January 22, 2008
Researchers Support NYC Bathhouse Regulation
Medical researchers are voicing support for keeping New York City’s bathhouses open so they may be used as centers of study for tracking sexually transmitted disease progression in the city. Dr. Demetre C. Daskalakis, a professor at New York University’s School of Medicine, says bathhouses and commercial sex venues are valuable research tools and, if regulated by the city, may also be able to serve as testing and prevention centers.
The support for keeping the bathhouses open comes on the heels of an announcement made by Dr. Thomas Farley, advisor to the city’s health commissioner. Dr. Farley stated that New York City is experiencing a rise in HIV infection and syphilis among men who have sex with men (MSM), Gay City News reports (gaycitynews.com, 1/17). News of the recent rise in STDs sparked debate about the role bathhouses might play in the spread of HIV and syphilis.

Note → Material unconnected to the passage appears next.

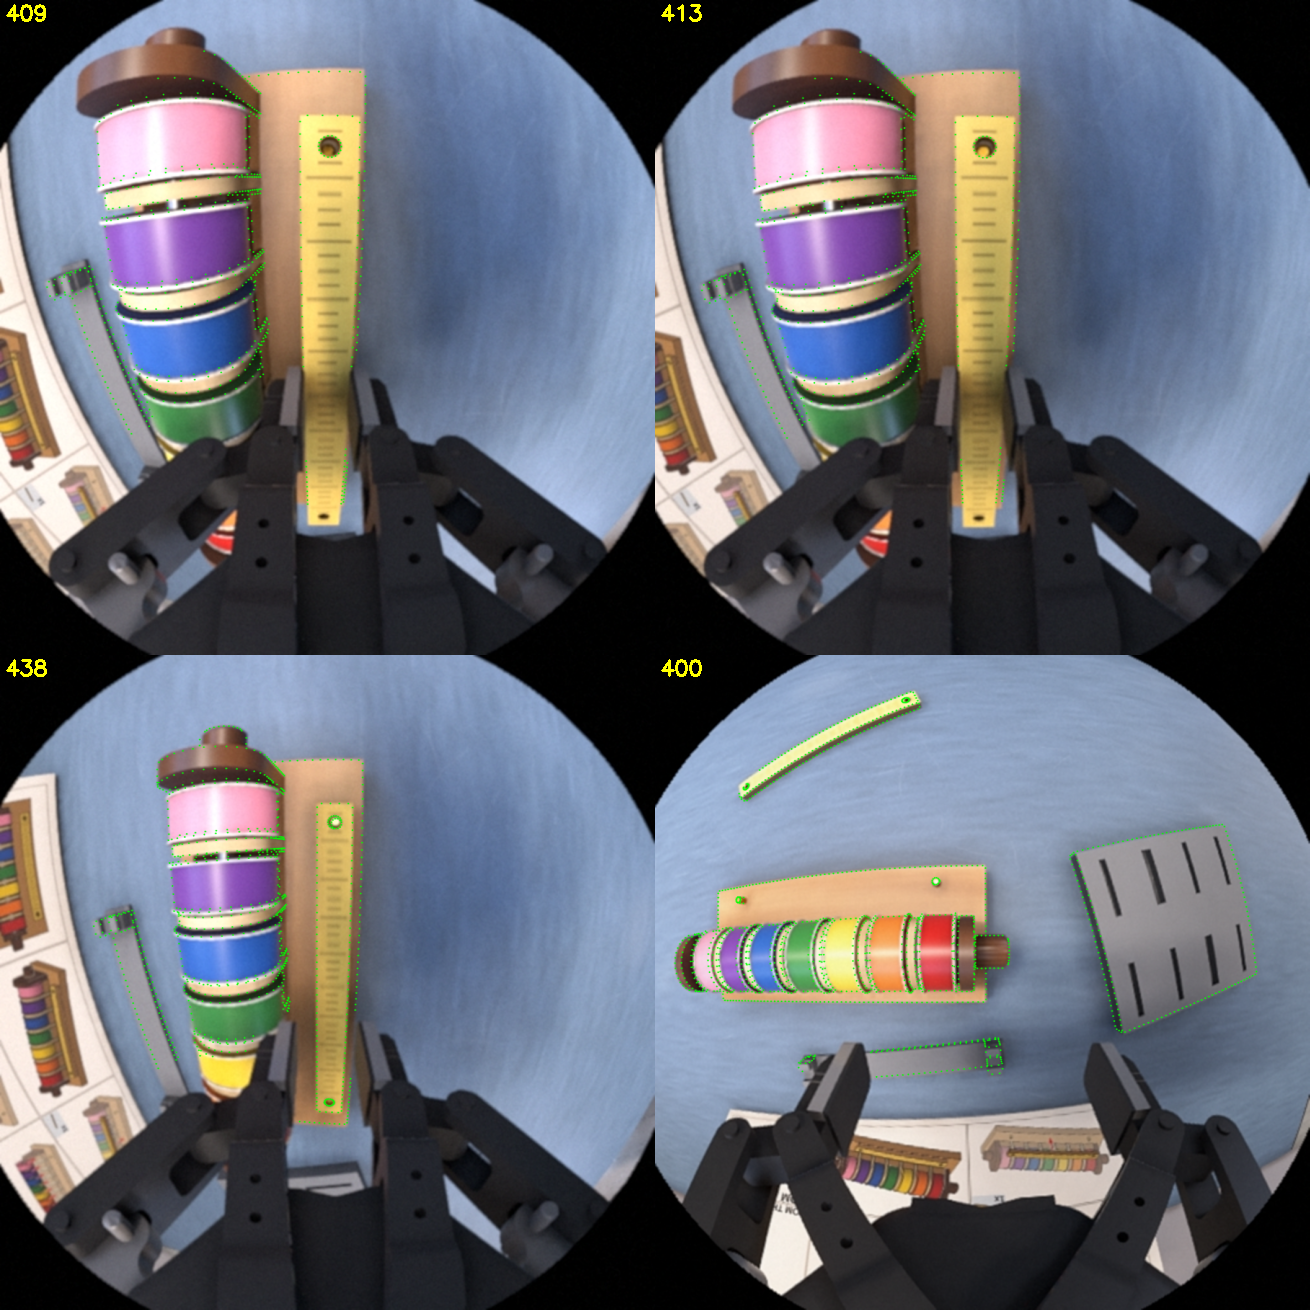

Medical researchers advocate studying, rather than closing, the bathhouses, in order to better understand, track and treat potential infections. “The level of contact that we’ve created here has allowed us to access a population of men that we never would have surfaced,” Daskalakis told Gay City News. “It would be a horrific mistake for New York City to close bathhouses because we will drive these people underground and we will not see them again until they show up with AIDS.”
According to the article, Daskalakis has been conducting HIV research in two Manhattan bathhouses—the East Side Club and the West Side Club—since 2006. So far, he has tested about 1,000 MSMs for HIV and other STDs and has referred those in need of health care to Bellevue Hospital, which is funding his studies.
Another expert, Dr. Robert S. Janssen, director of HIV/AIDS prevention at the Centers for Disease Control and Prevention (CDC), said in a statement: “The current role of high-risk venues, such as bathhouses in the HIV epidemic is not completely clear. However, these venues do provide important opportunities to reach at-risk individuals who might not otherwise be reached by HIV prevention programs.”